Souvent réduit à un simple rôle de commercial, le Délégué médical en Afrique occupe pourtant une place centrale dans le système de santé. Entre expertise scientifique et enjeux industriels, ce maillon clé de l’information médicale souffre d’un manque de reconnaissance qui fragilise la pratique de soins.
Le Délégué médical (DM) n’est pas un simple vendeur de boîtes. Dans les couloirs des hôpitaux et les cabinets de ville, il est celui qui apporte la science au chevet de la prescription. Son rôle ? Assurer la circulation des données actuelles sur les molécules, qu’il s’agisse de nouveautés ou de médicaments éprouvés.
Pourtant, une ombre plane sur la profession. Mal comprendre ce métier, c’est briser la chaîne de transmission entre l’industrie pharmaceutique et le prescripteur.

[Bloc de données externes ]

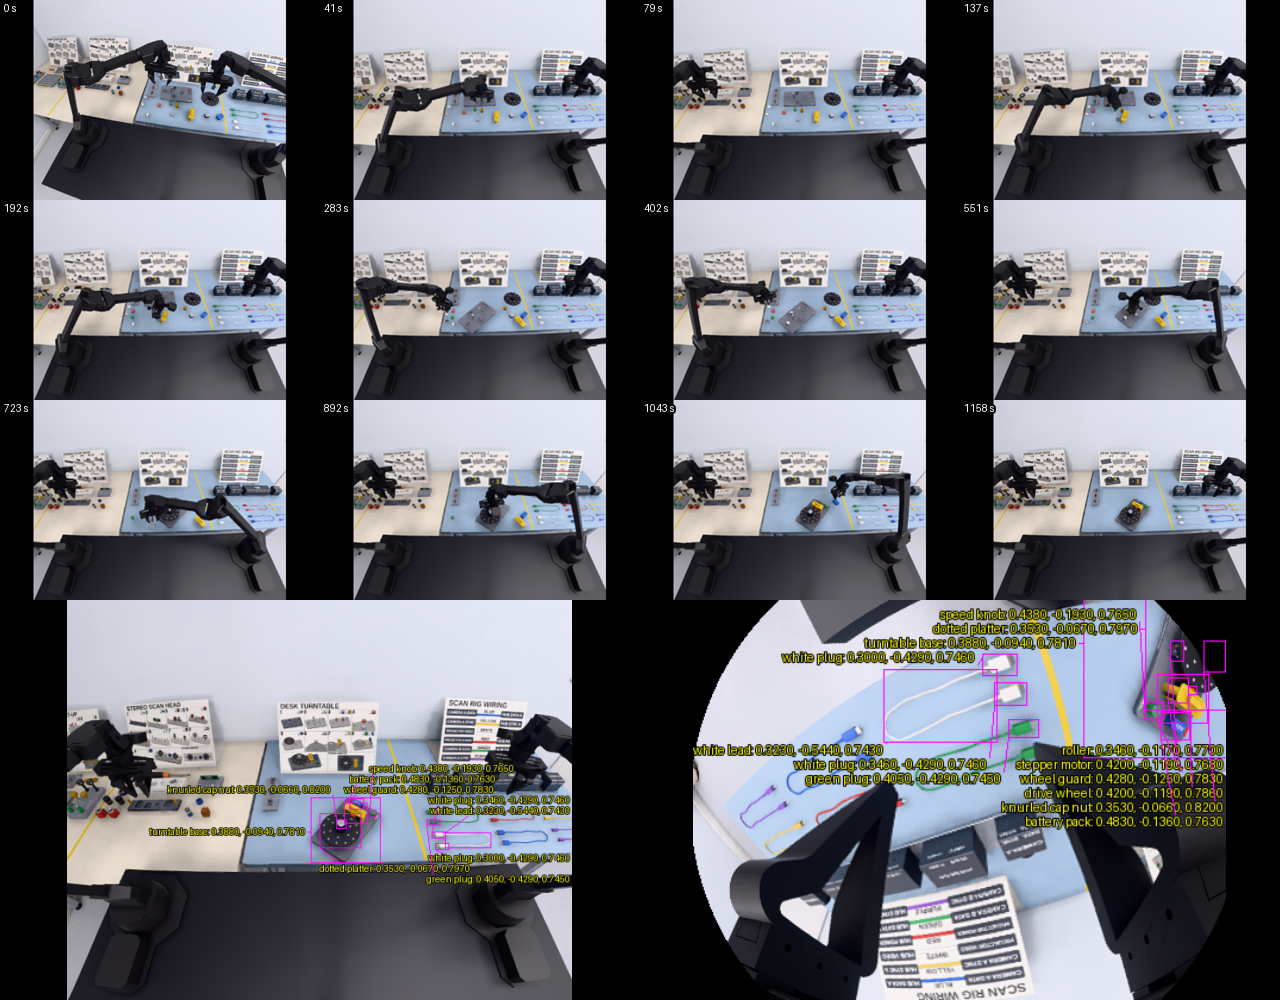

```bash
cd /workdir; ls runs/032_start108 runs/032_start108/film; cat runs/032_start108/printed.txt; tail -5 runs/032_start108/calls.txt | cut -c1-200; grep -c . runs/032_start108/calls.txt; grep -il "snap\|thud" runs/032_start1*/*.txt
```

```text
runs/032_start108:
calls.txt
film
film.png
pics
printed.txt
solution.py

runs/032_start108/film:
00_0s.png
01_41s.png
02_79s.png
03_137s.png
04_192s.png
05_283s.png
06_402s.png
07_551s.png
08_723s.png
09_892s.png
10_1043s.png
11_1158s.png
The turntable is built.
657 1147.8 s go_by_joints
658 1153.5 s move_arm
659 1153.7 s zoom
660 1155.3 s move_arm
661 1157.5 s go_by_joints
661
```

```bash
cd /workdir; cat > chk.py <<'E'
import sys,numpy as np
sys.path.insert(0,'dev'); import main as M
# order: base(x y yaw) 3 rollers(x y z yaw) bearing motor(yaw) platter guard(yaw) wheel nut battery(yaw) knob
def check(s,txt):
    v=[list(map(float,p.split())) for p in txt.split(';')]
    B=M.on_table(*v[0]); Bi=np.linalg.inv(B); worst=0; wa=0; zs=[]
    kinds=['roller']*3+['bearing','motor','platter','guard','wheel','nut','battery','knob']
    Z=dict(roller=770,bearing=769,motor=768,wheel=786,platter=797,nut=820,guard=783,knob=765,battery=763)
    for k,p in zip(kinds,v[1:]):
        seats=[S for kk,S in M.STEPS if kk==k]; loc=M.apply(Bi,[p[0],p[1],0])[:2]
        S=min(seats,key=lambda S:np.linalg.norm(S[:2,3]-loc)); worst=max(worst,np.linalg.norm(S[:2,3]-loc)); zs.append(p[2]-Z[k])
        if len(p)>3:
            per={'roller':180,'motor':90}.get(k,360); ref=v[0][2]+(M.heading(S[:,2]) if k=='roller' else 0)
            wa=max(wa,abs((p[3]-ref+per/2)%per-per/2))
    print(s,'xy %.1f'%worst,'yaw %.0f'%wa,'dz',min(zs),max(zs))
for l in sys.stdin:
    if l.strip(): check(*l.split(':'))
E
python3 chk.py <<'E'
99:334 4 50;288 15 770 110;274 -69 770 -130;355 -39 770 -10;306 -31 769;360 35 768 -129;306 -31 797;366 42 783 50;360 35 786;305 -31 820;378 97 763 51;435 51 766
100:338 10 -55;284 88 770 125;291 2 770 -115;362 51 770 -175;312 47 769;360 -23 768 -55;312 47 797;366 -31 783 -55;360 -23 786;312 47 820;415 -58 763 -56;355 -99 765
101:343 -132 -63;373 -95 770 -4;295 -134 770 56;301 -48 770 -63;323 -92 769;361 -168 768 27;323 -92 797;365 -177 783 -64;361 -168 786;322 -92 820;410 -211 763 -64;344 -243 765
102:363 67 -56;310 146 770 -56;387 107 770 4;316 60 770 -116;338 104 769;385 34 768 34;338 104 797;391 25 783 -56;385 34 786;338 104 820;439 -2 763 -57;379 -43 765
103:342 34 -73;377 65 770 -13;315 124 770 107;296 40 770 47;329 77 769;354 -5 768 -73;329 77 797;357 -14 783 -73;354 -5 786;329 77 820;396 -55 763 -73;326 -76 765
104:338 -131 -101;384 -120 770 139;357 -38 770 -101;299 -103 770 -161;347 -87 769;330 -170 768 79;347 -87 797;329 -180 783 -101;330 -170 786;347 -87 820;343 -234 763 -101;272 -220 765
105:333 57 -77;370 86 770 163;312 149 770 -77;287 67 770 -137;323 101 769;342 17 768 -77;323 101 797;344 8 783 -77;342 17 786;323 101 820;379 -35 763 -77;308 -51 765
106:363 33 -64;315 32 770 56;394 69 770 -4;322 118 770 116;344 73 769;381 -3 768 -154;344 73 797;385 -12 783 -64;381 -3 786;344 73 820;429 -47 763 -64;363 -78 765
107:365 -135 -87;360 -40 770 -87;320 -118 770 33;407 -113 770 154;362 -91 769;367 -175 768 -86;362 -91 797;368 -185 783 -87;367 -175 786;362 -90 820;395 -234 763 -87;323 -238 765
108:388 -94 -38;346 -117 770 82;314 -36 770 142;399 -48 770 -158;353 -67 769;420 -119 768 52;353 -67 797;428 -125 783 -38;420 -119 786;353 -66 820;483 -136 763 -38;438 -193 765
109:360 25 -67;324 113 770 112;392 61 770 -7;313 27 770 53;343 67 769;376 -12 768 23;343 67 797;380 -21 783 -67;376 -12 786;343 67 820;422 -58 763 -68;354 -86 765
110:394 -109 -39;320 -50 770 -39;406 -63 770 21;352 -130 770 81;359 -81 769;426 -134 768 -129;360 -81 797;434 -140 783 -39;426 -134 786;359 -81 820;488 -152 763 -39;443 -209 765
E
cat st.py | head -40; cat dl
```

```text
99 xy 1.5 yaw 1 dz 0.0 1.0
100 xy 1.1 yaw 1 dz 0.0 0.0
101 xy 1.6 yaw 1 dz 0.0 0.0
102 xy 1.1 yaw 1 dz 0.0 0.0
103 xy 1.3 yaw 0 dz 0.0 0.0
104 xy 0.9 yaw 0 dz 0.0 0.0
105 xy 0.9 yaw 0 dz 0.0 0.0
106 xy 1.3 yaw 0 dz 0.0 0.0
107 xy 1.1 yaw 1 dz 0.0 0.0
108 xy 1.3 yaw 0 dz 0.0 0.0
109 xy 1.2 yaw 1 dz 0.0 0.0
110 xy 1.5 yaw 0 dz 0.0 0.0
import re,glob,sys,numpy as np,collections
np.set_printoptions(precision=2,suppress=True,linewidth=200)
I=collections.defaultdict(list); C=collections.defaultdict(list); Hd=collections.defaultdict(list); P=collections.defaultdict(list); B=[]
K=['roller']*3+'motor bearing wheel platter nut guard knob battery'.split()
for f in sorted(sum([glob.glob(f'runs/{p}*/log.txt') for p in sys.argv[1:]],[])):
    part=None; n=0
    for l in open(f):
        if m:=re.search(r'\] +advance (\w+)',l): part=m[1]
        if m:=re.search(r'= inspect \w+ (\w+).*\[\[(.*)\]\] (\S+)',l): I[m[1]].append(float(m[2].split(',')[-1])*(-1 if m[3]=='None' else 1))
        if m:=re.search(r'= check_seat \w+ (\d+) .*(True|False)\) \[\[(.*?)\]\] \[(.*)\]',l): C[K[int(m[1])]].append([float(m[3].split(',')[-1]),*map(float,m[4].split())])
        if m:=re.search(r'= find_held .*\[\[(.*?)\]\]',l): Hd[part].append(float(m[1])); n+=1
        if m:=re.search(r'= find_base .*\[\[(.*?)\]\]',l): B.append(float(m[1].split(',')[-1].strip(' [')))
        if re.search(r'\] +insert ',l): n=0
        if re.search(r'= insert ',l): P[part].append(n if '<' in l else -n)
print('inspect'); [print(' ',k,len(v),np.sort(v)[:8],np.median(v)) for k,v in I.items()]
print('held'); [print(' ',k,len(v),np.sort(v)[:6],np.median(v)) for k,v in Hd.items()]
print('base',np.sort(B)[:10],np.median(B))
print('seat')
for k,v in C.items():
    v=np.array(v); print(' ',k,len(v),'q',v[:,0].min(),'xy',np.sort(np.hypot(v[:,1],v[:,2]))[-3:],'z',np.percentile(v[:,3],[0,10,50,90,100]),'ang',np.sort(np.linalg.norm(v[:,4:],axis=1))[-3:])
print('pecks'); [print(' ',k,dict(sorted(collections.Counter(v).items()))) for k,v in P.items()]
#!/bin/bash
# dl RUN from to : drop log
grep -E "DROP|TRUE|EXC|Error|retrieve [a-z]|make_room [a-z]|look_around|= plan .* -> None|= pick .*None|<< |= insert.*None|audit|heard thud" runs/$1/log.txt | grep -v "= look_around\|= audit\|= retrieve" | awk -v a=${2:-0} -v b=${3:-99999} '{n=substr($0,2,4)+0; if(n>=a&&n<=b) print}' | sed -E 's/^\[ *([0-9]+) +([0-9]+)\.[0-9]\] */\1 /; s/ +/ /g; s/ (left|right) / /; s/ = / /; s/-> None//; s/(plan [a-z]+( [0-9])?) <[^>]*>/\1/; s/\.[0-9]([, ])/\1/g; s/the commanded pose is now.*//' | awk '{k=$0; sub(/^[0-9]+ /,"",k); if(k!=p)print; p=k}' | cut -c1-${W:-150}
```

En Afrique, la confusion entre commerce et santé brouille les pistes.
Le Délégué médical (DM) ou visiteur médical (VM) est un expert de santé avant tout. Il porte une parole scientifique auprès des professeurs, médecins, infirmiers et pharmaciens. Sans lui, la mise à jour des pratiques médicales perd de sa fluidité.
Comprendre l’origine du métier et le rôle clé du Délégué médical en Afrique dans l’information médicale

Pour saisir cette situation, il faut revenir à l’origine du métier. Le Délégué médical, également appelé visiteur médical (VM/DM), est un représentant des laboratoires pharmaceutiques, chargé de promouvoir leurs médicaments auprès des professionnels de santé.
L’objectif du Délégué médical est d’informer les prescripteurs sur les avantages et l’utilisation des produits, tout en assurant la présence de son laboratoire sur un marché concurrentiel.
À ses débuts, le Délégué médical était essentiellement un agent des laboratoires étrangers. Les ministères de la Santé ne percevaient pas encore la nécessité d’encadrer cette activité. Si la fonction a une dimension commerciale, elle repose avant tout sur des connaissances scientifiques et médicales solides.
Le Délégué médical transmet des informations sur les médicaments existants, les nouveaux produits arrivant sur le marché, ainsi que sur leur utilisation quotidienne. Il s’adresse à tous les niveaux de professionnels de santé : professeurs, médecins, infirmiers, sages-femmes et pharmaciens. C’est un métier de la santé à part entière, qui mérite reconnaissance et respect.
Le vide académique, terreau de la banalisation

Le constat est amer. Le mépris des autorités de tutelle alimente la méconnaissance du secteur. Alors que les soignants bénéficient de cursus stricts, aucune école nationale d’État ne forme les futurs délégués médicaux. La formation est laissée au privé, sans ligne pédagogique harmonisée ni contrainte technique réelle.
Cette absence de cadre régulateur dilue les compétences. Aujourd’hui, le métier subit une banalisation inquiétante. Privés de repères déontologiques forts, certains acteurs s’égarent dans des transactions purement financières. Le profit prend alors le pas sur l’éthique, sacrifiant la dignité d’une profession pourtant essentielle à l’équilibre du monde médical.
* Cet article fait partie d’une série dédiée à la découverte du métier de Délégué médical en Afrique, pour mieux comprendre son rôle stratégique dans le système de santé.